Tantaros alleges that in that very same conversation, Ailes told her to turn around so he could “get a good look at” her.

 “I bet you look good in a bikini,” Ailes allegedly told her.

After Tantaros rebuffed Ailes’ advances,” ThinkProgress notes, “she describes a vindictive campaign to smear her in the media by Irena Briganti, who runs media relations for Fox News. According to Tantaros, Briganti denied requests from all legitimate media outlets to interview Tantaros, sought to humiliate Tantaros in outlets controlled by Ailes, and orchestrated the creation of ‘sock puppet’ social media accounts to harass Tantaros online.”

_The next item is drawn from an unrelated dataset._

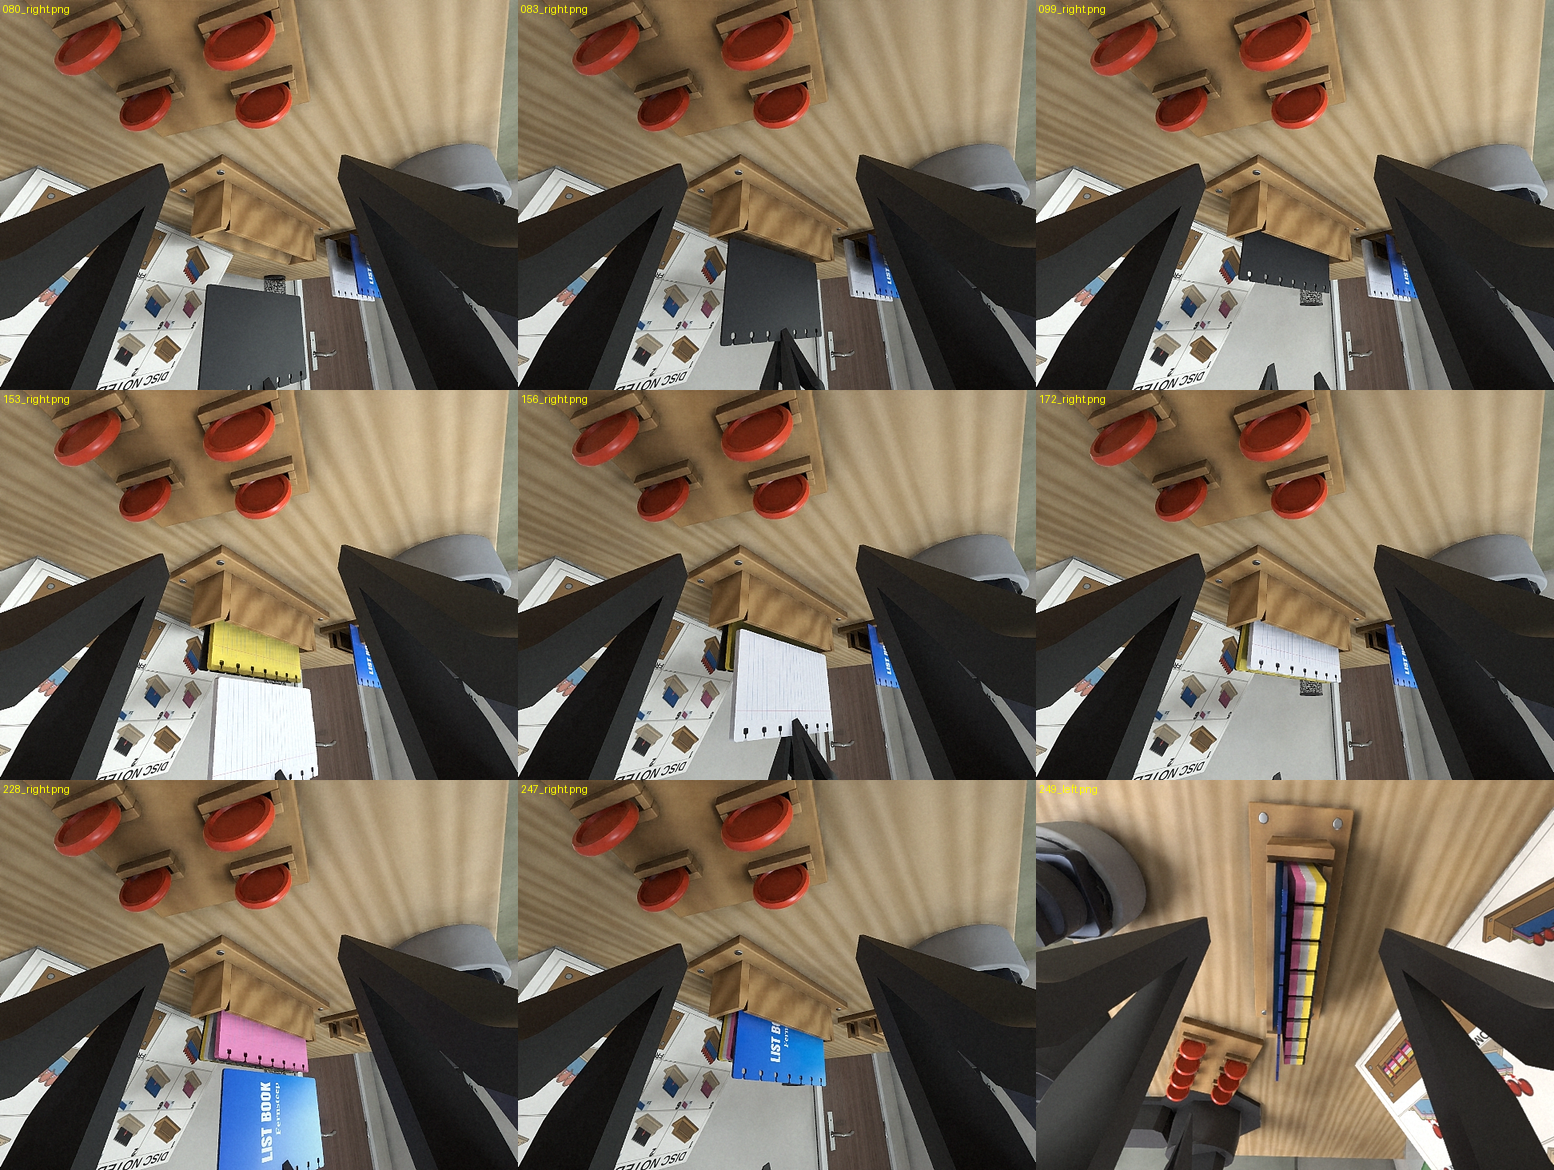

The Hollywood Reporter offers more details:

After she rebuffed advances like a request for a hug, Tantaros claims she was removed from The Five to the “daytime graveyard time of Noon,” where she worked on the show Outnumbered. The plaintiff says the move was a “retaliatory demotion.”

Tantaros says she suffered other indignities.

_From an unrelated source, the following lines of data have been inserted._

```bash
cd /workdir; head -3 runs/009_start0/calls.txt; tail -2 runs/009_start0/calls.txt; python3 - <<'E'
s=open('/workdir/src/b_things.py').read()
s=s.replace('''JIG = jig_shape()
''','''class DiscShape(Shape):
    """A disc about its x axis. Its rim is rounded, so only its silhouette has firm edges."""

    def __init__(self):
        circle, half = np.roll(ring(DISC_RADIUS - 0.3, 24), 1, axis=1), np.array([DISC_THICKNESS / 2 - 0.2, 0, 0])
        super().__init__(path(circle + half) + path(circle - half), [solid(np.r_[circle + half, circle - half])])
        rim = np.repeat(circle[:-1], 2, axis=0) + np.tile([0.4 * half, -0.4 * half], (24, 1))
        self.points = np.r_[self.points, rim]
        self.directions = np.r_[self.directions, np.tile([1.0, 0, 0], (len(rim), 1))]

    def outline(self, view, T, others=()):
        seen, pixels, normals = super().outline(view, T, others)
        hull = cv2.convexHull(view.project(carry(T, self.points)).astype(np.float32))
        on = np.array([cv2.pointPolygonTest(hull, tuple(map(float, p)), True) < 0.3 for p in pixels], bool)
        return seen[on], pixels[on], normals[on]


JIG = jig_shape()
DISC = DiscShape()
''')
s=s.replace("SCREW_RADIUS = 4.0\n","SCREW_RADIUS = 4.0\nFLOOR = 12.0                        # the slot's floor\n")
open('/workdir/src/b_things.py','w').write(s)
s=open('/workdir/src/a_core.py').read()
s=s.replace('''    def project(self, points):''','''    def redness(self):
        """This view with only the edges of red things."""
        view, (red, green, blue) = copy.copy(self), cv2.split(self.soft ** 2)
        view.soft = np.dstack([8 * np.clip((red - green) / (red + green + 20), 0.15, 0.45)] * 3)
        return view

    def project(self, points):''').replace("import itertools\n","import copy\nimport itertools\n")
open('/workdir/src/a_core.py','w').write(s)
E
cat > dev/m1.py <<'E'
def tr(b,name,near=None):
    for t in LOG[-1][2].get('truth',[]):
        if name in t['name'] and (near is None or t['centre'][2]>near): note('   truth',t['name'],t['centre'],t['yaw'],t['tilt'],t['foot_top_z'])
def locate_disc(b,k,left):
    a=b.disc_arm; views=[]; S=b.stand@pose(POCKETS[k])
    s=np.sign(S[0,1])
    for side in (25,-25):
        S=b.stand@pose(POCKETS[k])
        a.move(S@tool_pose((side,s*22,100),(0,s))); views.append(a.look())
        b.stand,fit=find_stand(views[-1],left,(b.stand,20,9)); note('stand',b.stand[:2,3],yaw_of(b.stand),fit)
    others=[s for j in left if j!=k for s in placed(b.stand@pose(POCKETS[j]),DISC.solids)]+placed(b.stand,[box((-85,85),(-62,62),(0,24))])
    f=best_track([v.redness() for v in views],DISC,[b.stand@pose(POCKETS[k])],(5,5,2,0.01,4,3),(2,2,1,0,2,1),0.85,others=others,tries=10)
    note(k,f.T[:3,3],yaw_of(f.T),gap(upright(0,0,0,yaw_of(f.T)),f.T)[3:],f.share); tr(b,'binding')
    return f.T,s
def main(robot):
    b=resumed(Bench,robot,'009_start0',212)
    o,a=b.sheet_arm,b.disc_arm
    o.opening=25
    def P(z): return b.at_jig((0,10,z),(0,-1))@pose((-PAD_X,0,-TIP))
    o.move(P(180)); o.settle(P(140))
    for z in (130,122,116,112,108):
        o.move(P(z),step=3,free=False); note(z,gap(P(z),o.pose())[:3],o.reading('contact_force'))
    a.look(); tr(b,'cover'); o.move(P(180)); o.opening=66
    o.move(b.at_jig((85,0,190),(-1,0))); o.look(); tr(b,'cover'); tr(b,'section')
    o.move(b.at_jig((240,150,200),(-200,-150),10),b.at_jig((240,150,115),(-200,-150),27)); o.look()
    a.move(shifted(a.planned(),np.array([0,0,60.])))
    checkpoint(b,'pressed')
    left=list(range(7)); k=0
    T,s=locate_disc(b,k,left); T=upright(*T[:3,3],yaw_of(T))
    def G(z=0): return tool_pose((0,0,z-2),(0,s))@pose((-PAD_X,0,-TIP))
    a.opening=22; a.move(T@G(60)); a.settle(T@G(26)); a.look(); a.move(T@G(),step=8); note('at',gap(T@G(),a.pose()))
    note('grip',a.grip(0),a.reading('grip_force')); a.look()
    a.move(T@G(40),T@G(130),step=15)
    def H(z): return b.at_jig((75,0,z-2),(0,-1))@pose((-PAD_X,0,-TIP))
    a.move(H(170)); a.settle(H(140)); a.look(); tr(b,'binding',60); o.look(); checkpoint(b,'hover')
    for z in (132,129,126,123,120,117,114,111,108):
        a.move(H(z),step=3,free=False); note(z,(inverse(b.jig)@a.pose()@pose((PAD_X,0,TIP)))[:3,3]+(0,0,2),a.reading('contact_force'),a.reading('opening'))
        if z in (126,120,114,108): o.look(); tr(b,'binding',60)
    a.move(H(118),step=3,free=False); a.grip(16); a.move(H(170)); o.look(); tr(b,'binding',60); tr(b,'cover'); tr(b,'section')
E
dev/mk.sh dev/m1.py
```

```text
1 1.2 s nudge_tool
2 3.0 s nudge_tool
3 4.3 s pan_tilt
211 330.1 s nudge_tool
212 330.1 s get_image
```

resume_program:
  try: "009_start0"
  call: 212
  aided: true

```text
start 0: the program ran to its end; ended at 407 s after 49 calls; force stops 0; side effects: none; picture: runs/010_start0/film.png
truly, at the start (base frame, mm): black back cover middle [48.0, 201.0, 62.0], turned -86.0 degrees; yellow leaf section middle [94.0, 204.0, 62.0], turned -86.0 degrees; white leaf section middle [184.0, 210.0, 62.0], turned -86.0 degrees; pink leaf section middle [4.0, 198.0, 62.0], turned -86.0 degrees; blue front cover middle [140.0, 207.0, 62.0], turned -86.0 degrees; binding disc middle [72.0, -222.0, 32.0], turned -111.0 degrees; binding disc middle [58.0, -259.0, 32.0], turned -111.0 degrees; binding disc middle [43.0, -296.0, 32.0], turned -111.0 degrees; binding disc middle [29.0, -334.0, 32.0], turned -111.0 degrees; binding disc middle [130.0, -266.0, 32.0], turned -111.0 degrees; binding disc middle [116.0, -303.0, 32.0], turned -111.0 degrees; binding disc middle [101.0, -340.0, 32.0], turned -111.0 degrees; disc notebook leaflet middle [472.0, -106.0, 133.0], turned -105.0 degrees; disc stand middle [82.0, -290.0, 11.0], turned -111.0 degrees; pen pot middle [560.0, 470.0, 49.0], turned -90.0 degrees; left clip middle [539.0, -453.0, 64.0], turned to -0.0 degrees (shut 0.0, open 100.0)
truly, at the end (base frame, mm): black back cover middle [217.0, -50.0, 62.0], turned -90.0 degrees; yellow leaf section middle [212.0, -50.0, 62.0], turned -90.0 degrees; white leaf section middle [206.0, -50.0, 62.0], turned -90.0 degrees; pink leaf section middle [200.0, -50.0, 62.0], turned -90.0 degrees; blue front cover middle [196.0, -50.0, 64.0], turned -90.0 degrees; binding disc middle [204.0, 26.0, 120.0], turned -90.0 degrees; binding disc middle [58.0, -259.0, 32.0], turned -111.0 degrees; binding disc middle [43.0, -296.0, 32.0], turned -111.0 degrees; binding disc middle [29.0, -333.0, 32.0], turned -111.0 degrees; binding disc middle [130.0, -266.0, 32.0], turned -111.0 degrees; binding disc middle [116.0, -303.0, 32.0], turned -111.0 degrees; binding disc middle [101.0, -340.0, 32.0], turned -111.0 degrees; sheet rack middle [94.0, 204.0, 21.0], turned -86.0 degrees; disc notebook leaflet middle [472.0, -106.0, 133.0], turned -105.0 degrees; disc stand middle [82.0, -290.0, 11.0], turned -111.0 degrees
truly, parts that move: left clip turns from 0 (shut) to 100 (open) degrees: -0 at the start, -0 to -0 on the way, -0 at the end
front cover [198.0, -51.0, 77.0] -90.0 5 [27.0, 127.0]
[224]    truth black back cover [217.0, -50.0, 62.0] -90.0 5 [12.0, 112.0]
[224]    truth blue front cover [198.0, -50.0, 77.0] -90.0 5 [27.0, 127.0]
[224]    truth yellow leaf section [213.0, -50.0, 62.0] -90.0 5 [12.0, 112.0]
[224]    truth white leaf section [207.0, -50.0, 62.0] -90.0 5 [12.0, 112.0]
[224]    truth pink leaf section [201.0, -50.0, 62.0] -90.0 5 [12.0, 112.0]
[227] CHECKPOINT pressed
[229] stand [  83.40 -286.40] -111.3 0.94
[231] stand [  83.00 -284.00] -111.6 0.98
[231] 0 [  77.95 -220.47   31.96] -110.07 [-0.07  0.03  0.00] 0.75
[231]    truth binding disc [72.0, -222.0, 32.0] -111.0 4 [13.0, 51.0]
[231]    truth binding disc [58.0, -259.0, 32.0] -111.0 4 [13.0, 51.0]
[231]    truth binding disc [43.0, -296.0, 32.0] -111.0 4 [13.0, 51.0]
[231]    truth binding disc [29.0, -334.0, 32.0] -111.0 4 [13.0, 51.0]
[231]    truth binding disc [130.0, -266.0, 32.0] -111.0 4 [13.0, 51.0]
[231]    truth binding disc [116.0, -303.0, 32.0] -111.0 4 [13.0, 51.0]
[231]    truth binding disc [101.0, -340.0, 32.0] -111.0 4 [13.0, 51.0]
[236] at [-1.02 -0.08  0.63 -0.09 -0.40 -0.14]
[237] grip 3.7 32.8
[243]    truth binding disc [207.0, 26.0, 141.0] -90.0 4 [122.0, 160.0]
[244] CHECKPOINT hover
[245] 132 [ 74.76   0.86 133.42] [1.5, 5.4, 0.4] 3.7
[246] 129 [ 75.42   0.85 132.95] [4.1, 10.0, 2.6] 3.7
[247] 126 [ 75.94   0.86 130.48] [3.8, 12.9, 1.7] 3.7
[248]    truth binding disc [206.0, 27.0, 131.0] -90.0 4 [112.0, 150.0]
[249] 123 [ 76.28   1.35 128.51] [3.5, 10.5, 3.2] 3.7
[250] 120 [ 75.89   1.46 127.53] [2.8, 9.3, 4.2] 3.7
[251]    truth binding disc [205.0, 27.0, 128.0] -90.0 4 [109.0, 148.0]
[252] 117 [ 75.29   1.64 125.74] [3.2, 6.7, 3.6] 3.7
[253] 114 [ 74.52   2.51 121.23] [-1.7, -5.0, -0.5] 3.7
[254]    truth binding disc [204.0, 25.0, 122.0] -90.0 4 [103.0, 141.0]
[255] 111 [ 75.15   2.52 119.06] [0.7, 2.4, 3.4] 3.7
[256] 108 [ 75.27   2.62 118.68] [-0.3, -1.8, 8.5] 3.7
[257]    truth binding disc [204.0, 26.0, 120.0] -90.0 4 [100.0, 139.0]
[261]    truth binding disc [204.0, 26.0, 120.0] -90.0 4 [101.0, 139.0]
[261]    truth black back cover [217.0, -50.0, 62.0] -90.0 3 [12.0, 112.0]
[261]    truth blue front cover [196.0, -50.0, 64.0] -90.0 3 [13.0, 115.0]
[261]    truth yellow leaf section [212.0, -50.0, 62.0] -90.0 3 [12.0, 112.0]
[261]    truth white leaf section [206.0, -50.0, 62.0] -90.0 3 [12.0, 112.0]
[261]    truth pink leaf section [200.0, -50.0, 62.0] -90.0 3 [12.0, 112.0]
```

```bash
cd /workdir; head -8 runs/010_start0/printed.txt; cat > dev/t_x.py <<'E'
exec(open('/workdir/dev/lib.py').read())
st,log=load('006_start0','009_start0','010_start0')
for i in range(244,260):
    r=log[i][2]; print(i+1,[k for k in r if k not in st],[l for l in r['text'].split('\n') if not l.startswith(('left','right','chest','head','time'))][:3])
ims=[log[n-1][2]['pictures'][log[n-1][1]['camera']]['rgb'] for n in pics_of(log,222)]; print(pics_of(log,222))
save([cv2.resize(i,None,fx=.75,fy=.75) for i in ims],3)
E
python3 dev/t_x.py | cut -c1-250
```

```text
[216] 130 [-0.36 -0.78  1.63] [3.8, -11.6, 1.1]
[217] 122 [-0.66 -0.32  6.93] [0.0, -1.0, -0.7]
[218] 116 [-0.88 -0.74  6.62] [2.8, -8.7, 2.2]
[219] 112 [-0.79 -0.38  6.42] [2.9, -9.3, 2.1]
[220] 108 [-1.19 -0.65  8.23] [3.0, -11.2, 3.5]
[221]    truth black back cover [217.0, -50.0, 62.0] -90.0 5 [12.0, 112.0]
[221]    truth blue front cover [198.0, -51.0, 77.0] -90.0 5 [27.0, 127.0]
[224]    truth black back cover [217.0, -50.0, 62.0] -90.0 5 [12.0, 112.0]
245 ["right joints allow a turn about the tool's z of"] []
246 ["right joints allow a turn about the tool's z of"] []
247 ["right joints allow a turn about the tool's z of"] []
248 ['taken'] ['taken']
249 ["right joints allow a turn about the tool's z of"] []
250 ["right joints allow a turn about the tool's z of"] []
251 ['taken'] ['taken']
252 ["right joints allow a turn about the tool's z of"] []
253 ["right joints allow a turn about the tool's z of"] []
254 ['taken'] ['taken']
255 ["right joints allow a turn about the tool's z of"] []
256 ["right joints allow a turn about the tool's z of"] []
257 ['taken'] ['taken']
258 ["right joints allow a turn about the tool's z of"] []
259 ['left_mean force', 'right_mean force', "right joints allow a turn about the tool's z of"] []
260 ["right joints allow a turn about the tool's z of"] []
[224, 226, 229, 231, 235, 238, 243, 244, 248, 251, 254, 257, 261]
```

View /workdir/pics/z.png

For example, although the lawsuit doesn’t name Bill O’Reilly as a defendant, Tantaros’ complaint asserts in February 2016, he started sexually harassing her by “(a) asking her to come to stay with him on Long Island where it would be ‘very private,’ and (b) telling her on more than one occasion that he could ‘see [her] as a wild girl,’ and that he believed that she had a ‘wild side.'”

After complaints and allegedly because of O’Reilly’s “rumored prior sexual harassment issues,” according to the lawsuit, Brandi told Tantaros’ former attorney that she would no longer be appearing on The O’Reilly Factor.